I am not sure whether you make your own decals or not so I will offer some generic information that may help you with your inquiry.

Waterslide decals are what I started with in 2003 when I returned to rod building and used them up until about two years ago when the quality of the laser type waterslide paper went in the dump bucket and the supplier had no interest in improving it. Since I make my own decals, I tested at least six different waterslide papers and none worked properly as they all fogged under the decal no matter which way they were applied, even following the directions to the letter that were established by those making waterslide at the time.

P&S decals have their own set of issues as I found out as I went searching for an alternative to waterslides. The main one is you can't touch the adhesive layer while applying them . . .for obvious reasons! So I learned to cut them longer and touch that part and then cut it off after I had attached the usable part of the decal to the blank.

Another good aspect of P&S decals is that they allow the application of epoxy immediately after applying the decal because there is no drying time . . .because there is no water! Even P&S decals require a thin coat of properly cured epoxy UNDER the decal prior to decal application even if the blank is shiney and definitely for blanks that have a matte finish.

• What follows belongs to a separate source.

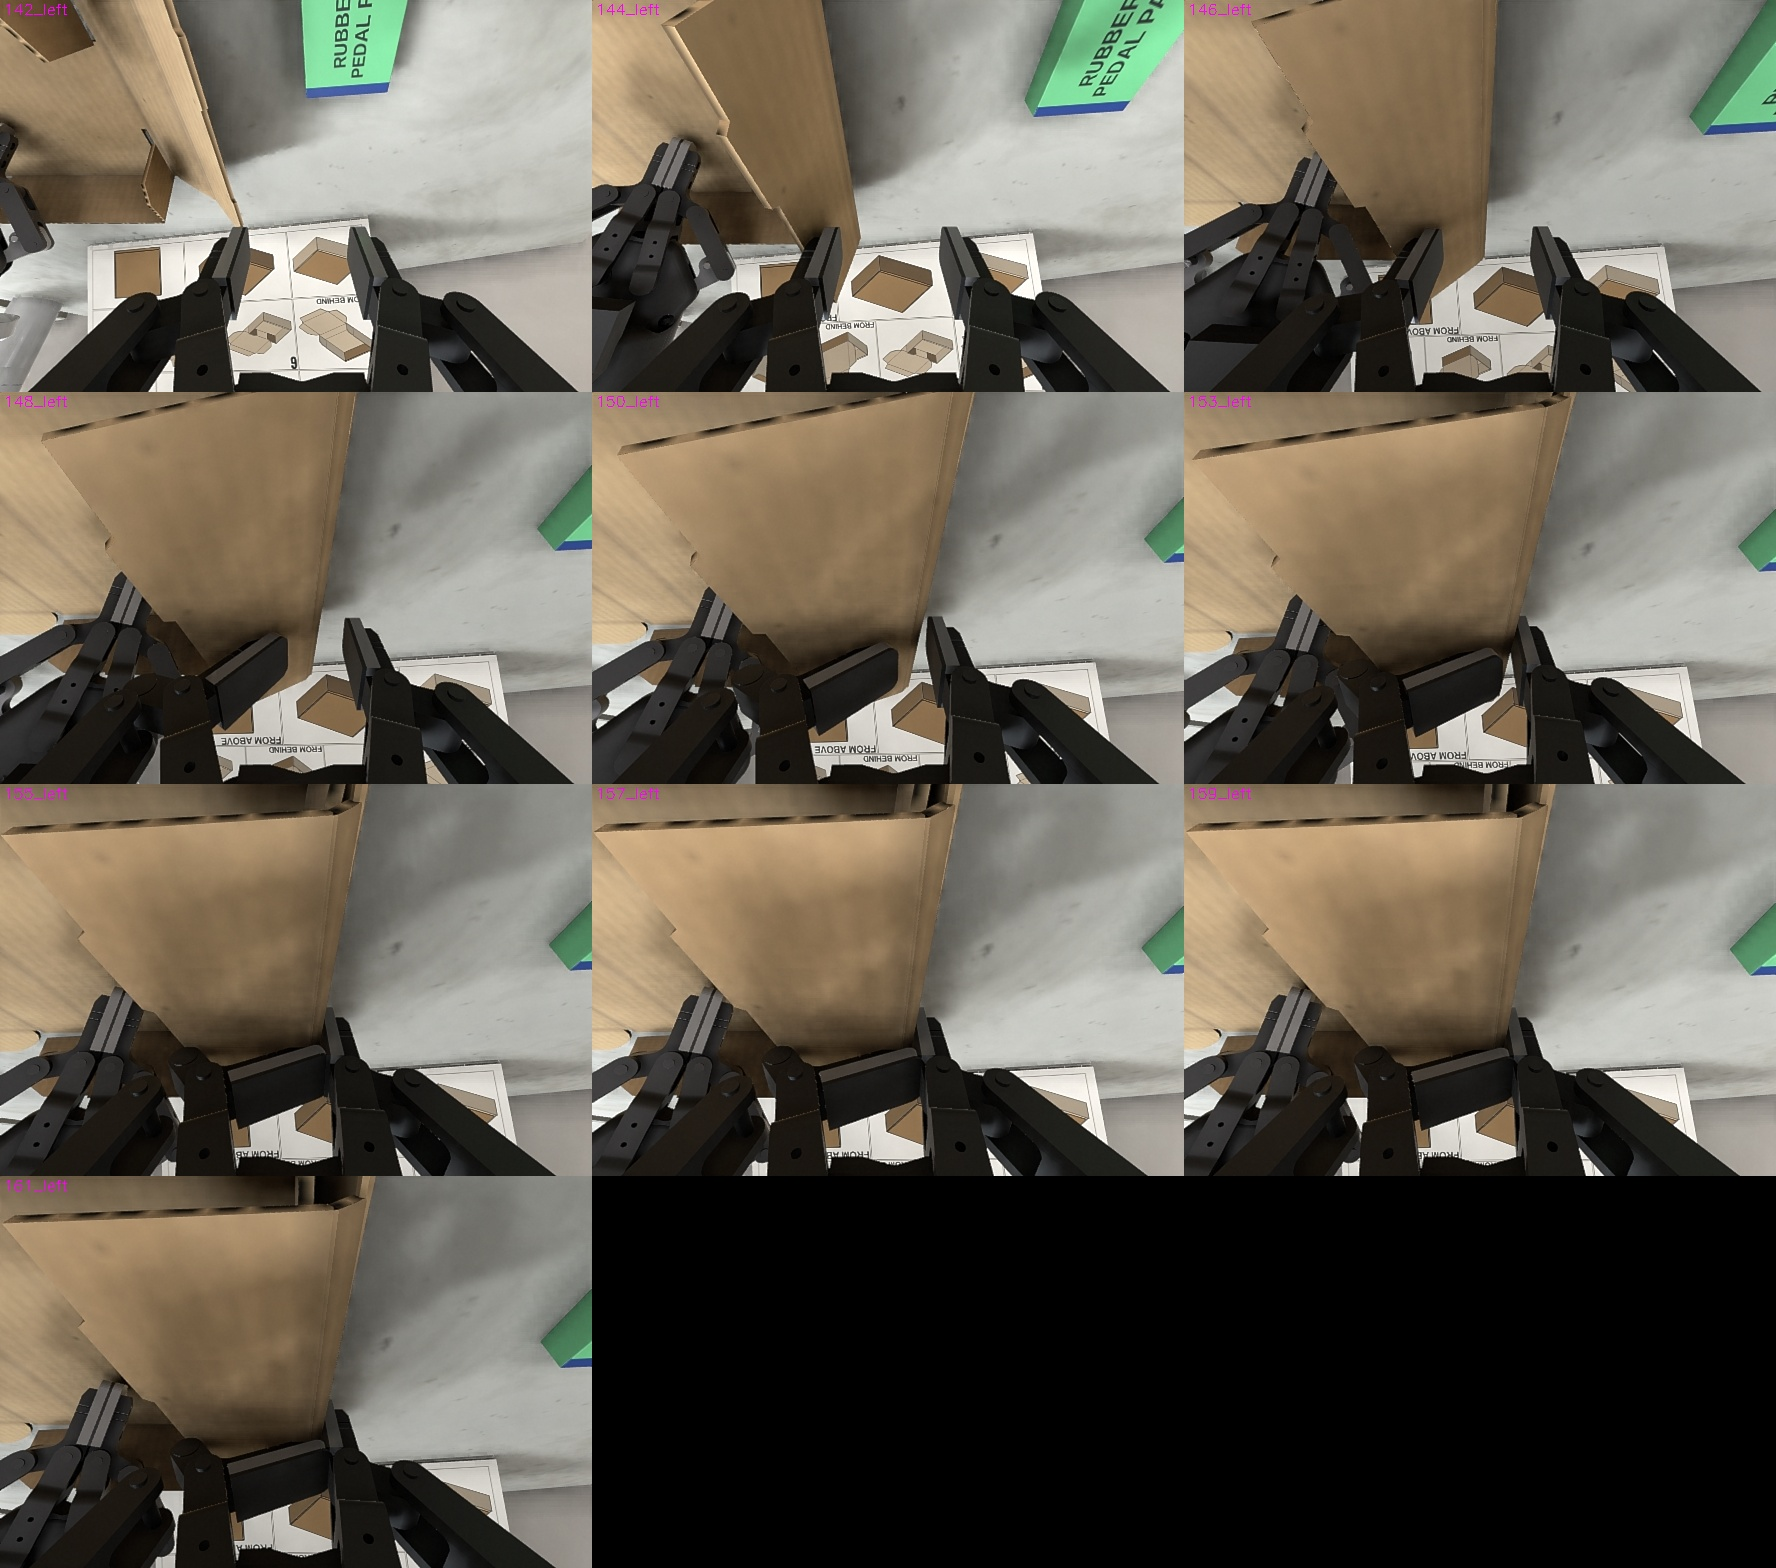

P&S decals are much thicker relative to waterslides, .0005" for WS and .0017" for P&S. I never tried to cover WS decals with one coat of epoxy and I definitely won't try that with P&S decals. I apply whatever amount it takes to properly cover the decal which is usually two coats of ThreadMaster Hi-Build - I usually apply more than that anyway depending on what custom work has been done at the decal area.

If applied properly, a high quality P&S decal should not need any other solution to be applied onto or around itself because the decal should have a high quality adhesive layer that prevents the raising of the decal when the epoxy is applied. I don't believe P&S decals can be successfully created with an inkjet printer due to the poor adhesion of the liquid pigments. Proper decal printers are those that are dry transfer and use the opaque pigments such as the ALPS printers.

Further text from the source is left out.